What We Heard
Before we ran a single workshop, we listened. Then we ran two.
The tools exist. The access doesn’t.
The workforce is changing. AI is reshaping the skills every job requires. And the people coming home from incarceration — already navigating employment barriers, housing instability, and the collateral consequences of a record — are being asked to compete in a market that barely welcomed them before AI changed everything.
There is currently no structured AI literacy program inside U.S. correctional facilities. Not one that teaches these tools, addresses the specific needs of people in reentry, and prepares them for what the job market now requires.

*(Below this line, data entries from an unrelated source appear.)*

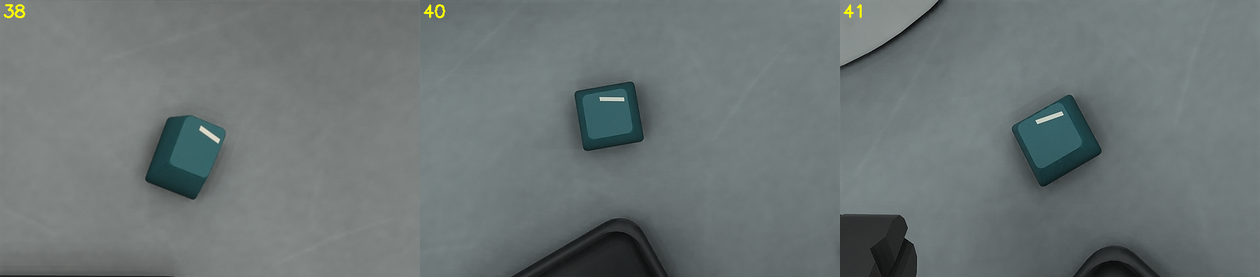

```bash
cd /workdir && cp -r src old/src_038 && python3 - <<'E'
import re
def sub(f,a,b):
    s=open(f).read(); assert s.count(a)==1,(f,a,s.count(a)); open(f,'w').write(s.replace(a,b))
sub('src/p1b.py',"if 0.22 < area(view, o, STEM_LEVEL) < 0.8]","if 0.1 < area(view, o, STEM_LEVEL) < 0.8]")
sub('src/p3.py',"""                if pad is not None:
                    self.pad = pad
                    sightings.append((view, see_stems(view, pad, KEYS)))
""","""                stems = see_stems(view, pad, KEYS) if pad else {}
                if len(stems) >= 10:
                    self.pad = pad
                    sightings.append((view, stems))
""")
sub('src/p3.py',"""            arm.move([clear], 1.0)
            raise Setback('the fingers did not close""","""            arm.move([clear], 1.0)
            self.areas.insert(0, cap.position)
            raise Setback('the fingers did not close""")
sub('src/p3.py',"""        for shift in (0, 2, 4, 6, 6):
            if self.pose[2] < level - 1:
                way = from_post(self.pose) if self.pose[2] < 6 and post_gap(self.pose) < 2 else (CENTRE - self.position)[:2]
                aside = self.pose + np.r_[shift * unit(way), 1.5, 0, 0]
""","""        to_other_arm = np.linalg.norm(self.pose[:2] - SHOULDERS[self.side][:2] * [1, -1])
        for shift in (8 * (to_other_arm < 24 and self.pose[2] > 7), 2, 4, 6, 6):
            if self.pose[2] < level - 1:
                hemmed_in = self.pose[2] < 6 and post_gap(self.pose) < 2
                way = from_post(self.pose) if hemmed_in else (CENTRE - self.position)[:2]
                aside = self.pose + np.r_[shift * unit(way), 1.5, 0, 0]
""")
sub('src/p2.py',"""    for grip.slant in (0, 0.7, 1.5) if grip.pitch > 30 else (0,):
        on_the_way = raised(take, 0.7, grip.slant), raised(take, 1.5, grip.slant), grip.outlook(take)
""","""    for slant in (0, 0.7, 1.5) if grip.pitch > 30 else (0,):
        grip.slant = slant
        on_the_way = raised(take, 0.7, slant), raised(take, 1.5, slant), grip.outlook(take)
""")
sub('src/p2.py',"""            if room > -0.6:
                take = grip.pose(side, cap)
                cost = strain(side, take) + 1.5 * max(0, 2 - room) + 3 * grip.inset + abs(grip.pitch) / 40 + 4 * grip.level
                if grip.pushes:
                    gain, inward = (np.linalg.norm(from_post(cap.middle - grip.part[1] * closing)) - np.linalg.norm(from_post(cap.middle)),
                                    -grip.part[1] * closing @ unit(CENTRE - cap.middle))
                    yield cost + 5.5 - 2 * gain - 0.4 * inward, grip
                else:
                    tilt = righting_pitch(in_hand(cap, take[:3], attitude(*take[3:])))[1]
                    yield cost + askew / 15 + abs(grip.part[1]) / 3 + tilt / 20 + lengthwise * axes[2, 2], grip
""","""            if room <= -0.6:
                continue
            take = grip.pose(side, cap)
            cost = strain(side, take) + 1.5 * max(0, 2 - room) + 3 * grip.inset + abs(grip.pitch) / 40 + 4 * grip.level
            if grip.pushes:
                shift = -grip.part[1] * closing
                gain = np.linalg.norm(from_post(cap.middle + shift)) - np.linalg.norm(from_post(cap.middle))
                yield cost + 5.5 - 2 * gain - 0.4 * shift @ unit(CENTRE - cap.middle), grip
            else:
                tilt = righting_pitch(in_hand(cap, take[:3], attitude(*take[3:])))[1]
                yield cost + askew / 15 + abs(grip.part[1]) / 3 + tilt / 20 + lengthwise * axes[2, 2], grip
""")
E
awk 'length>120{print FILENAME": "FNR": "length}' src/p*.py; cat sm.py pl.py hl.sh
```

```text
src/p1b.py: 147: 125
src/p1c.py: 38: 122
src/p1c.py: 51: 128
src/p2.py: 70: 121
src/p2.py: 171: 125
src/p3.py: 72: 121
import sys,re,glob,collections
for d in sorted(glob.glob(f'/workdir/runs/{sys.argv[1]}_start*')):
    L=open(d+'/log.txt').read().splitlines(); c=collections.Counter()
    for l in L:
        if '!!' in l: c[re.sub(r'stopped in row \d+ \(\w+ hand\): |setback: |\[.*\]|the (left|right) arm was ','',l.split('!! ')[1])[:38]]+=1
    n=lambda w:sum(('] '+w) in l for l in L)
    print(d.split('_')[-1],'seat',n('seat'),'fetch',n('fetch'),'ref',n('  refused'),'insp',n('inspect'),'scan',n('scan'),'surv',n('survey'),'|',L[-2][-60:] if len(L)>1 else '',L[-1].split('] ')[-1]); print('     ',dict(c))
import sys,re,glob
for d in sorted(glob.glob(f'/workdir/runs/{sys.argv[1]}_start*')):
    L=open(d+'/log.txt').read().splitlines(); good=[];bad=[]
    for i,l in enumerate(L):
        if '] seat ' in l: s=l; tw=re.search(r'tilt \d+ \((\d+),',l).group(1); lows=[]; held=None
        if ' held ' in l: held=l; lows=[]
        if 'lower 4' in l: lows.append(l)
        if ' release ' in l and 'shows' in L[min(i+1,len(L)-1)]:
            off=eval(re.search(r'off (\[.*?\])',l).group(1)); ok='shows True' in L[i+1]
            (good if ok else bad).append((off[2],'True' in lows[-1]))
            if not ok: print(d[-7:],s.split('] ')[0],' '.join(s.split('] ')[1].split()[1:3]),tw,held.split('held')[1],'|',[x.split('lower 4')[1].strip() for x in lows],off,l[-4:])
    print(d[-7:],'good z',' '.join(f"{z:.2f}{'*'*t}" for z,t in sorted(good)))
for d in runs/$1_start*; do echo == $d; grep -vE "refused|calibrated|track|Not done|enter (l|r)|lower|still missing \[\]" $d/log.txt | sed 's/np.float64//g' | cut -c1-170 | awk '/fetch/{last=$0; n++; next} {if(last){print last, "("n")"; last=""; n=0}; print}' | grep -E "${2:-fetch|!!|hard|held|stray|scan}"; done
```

That’s the gap Ours to Build exists to fill.
60–75%
of formerly incarcerated individuals remain unemployed one year after release
Center for American Progress
39%
of worker skills will be disrupted by AI by 2030
World Economic Forum
~0
structured AI literacy programs exist in U.S. correctional facilities
Useful — but not for us.
The most striking finding from our research wasn’t that people hadn’t used AI. Most had. And most found it genuinely helpful — one of the most helpful tools they’d encountered for research, writing, and working through problems. But nearly three in five said they didn’t feel these tools were made with them in mind.
said they didn’t feel these tools were made with them in mind
Pre-program questionnaire — n=26, 92% justice-impacted
In their words
“I believe these apps are made for me because they don't show the bias that many people show. I live in Cleveland, Ohio and there are 2,679 Collateral Sanctions.”
Survey respondent, Cleveland, OH
“Based on the nature of the apps, as I've shared my justice-impacted status, I've curated my GPT to incorporate my unique circumstances into the responses and suggestions.”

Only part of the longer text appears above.